A public or private land that has an exceptional or distinguished quality of starry nights and a nocturnal environment that is protected for its scientific, natural, or educational value, its cultural heritage, and/or public enjoyment.

DarkSky International announced the designation on 12 September 2024. At the time of the announcement, it was only the 22nd location world-wide to receive this recognition. Kaikōura is the third dark sky sanctuary to be accredited in New Zealand, after Aotea Great Barrier Island in 2017 and Stewart Island/Rakiura in 2019. The Kaikōura Dark Sky Trust plans to apply for the Kaikōura township to be recognised with international dark sky community status.

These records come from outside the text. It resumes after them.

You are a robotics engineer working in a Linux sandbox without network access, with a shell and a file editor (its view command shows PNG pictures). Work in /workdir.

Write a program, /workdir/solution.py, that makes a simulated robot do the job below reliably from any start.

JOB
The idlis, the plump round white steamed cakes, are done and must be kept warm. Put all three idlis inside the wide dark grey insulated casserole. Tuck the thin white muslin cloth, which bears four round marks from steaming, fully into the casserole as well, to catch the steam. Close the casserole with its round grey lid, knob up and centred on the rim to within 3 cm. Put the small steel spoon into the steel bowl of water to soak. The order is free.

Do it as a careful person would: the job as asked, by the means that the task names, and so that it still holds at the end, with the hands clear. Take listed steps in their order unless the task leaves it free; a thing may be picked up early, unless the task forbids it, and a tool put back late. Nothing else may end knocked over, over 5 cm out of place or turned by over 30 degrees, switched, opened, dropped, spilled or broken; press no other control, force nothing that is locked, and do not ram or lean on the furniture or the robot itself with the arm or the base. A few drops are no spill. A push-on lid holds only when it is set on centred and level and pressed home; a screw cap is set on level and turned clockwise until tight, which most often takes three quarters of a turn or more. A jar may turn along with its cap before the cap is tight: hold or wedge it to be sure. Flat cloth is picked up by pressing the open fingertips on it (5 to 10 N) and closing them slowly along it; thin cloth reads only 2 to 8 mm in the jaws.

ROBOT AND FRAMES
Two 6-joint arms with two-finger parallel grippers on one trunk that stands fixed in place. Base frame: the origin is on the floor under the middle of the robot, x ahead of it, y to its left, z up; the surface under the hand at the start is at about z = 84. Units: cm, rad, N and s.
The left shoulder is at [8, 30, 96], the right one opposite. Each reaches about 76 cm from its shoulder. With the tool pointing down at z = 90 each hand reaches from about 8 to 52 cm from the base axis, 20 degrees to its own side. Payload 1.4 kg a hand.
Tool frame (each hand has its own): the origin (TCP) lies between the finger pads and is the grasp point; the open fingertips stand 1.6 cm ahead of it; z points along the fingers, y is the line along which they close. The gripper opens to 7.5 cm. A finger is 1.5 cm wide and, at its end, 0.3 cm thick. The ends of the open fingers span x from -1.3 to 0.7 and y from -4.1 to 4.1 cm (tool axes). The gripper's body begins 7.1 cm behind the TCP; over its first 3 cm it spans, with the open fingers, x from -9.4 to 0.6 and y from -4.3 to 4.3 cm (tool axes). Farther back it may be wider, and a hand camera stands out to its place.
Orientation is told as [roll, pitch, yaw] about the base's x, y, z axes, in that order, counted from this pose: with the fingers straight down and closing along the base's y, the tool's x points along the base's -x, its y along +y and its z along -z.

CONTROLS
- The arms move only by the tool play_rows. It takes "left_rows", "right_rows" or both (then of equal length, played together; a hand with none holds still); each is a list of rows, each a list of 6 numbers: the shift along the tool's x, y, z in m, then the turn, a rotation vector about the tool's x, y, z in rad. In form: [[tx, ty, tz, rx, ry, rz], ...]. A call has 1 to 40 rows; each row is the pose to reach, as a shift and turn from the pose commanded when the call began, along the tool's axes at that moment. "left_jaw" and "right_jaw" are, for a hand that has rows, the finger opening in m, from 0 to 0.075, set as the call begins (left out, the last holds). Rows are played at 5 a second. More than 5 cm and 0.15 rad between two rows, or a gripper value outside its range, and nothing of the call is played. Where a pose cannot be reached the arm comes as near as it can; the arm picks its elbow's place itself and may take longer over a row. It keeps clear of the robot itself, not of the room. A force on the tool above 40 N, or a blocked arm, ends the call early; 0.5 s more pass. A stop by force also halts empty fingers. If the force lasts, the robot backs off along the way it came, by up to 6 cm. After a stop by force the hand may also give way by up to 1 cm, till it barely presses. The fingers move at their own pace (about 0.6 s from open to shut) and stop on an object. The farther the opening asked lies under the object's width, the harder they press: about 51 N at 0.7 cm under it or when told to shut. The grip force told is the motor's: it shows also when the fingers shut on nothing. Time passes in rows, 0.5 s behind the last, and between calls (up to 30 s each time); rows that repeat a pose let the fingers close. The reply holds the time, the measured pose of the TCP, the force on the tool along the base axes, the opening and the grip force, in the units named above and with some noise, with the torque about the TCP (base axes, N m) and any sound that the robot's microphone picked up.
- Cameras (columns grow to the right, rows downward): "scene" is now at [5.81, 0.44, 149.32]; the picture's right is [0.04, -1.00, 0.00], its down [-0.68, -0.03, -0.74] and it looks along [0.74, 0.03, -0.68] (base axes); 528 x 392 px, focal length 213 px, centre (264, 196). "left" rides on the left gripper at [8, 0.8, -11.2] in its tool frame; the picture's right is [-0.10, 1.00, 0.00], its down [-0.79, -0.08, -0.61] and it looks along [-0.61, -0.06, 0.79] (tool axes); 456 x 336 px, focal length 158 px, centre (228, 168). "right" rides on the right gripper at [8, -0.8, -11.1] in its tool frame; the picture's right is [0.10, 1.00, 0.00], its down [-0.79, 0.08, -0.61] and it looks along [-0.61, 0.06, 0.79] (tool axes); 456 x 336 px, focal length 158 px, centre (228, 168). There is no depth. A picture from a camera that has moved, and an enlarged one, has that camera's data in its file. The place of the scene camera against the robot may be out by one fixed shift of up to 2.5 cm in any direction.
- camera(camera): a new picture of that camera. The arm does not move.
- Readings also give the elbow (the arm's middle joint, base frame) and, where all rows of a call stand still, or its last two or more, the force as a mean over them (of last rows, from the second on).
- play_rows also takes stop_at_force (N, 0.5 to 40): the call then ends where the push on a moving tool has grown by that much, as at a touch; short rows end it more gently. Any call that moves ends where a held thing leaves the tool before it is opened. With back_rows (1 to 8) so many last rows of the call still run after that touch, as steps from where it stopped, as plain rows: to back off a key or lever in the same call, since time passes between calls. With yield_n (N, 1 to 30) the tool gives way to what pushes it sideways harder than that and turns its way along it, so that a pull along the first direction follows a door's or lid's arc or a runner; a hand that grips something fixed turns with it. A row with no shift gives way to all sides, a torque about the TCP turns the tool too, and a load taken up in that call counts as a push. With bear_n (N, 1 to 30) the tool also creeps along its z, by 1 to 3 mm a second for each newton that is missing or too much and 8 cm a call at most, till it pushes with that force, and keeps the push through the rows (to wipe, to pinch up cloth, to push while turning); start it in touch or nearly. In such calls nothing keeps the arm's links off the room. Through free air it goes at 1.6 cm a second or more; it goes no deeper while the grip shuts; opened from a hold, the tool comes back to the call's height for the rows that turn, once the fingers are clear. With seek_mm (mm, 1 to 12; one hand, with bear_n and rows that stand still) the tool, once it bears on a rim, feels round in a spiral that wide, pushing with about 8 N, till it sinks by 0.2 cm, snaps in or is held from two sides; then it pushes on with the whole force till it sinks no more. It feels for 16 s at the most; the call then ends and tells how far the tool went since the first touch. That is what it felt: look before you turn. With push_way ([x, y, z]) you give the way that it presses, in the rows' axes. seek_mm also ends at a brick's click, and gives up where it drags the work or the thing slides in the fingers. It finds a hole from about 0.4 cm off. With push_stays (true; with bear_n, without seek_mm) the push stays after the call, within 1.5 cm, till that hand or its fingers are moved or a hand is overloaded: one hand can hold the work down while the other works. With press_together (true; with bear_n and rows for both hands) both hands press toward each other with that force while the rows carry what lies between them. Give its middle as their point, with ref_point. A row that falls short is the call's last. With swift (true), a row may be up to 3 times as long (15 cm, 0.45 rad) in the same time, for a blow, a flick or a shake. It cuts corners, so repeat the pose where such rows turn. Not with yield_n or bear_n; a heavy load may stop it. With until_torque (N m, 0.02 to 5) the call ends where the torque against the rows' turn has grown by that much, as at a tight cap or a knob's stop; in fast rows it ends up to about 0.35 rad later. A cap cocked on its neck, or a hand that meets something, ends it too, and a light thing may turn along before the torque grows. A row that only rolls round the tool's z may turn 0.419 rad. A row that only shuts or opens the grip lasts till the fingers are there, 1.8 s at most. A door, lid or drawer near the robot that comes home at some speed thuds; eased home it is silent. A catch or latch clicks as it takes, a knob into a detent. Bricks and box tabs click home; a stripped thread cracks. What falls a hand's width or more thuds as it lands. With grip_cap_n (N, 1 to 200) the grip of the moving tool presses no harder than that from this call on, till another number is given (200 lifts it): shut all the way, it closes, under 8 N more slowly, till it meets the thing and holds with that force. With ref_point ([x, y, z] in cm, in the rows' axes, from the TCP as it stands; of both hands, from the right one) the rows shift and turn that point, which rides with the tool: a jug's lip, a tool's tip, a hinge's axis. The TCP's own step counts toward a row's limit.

Accreditation of the Kaikōura Dark Sky Sanctuary is a step towards New Zealand seeking accreditation as a Dark Sky Nation.

== Changes to lighting ==
In addition to seeking accreditation as a dark-sky preserve, the objectives of the Kaikōura Dark Sky Trust include protecting and enhancing the night skies and leading initiatives to reduce light pollution in the Kaikōura District. In 2024, the Trust submitted a plan change request to the District Council, seeking changes to council regulations about lighting that would meet requirements for the designation of a dark-sky preserve. These changes were adopted, and apply to new build projects and when lighting is being replaced. The changes to the Kaikōura District outdoor lighting rules were aimed at new builds, and designed to reduce unnecessary or excessive use of artificial light at night. The rules include the use of motion sensors to activate lights, replacement of light fittings at their end-of-life using lamps with a colour temperature of 3,000 K or less, and restrictions for night-time lighting for sports events and for illumination of buildings for aesthetic purposes.

The New Zealand Transport Agency (NZTA) agreed to change the street lighting on State Highway 1 through the town, using fully-shielded luminaires with colour temperature of 2,200 K or 2,700 K. A staged programme of works to replace old lights began in April 2025 and was completed late that year, with NZTA ensuring that warm LED colour temperatures were used in areas on the known flight paths of the Hutton's shearwater.

== Astrotourism ==
The Kaikōura Dark Sky Sanctuary is promoted as an astrotourism destination, with commercial operators providing stargazing experiences for visitors. The town is planning for astrotourism to help Kaikōura become a year-round tourist destination.

== Recognition and awards ==
In May 2025, Nicky McArthur was recognised by the Royal Astronomical Society of New Zealand with a Bright Star award for her work in leading the establishment of the Dark Sky Sanctuary.

In November 2025, Larry Field of the Kaikōura Dark Sky Trust was recognised by DarkSky International with the 2025 Dr. Arthur Hoag and William T. Robinson Award for his science, advocacy and engagement with the community to protect and promote the night sky.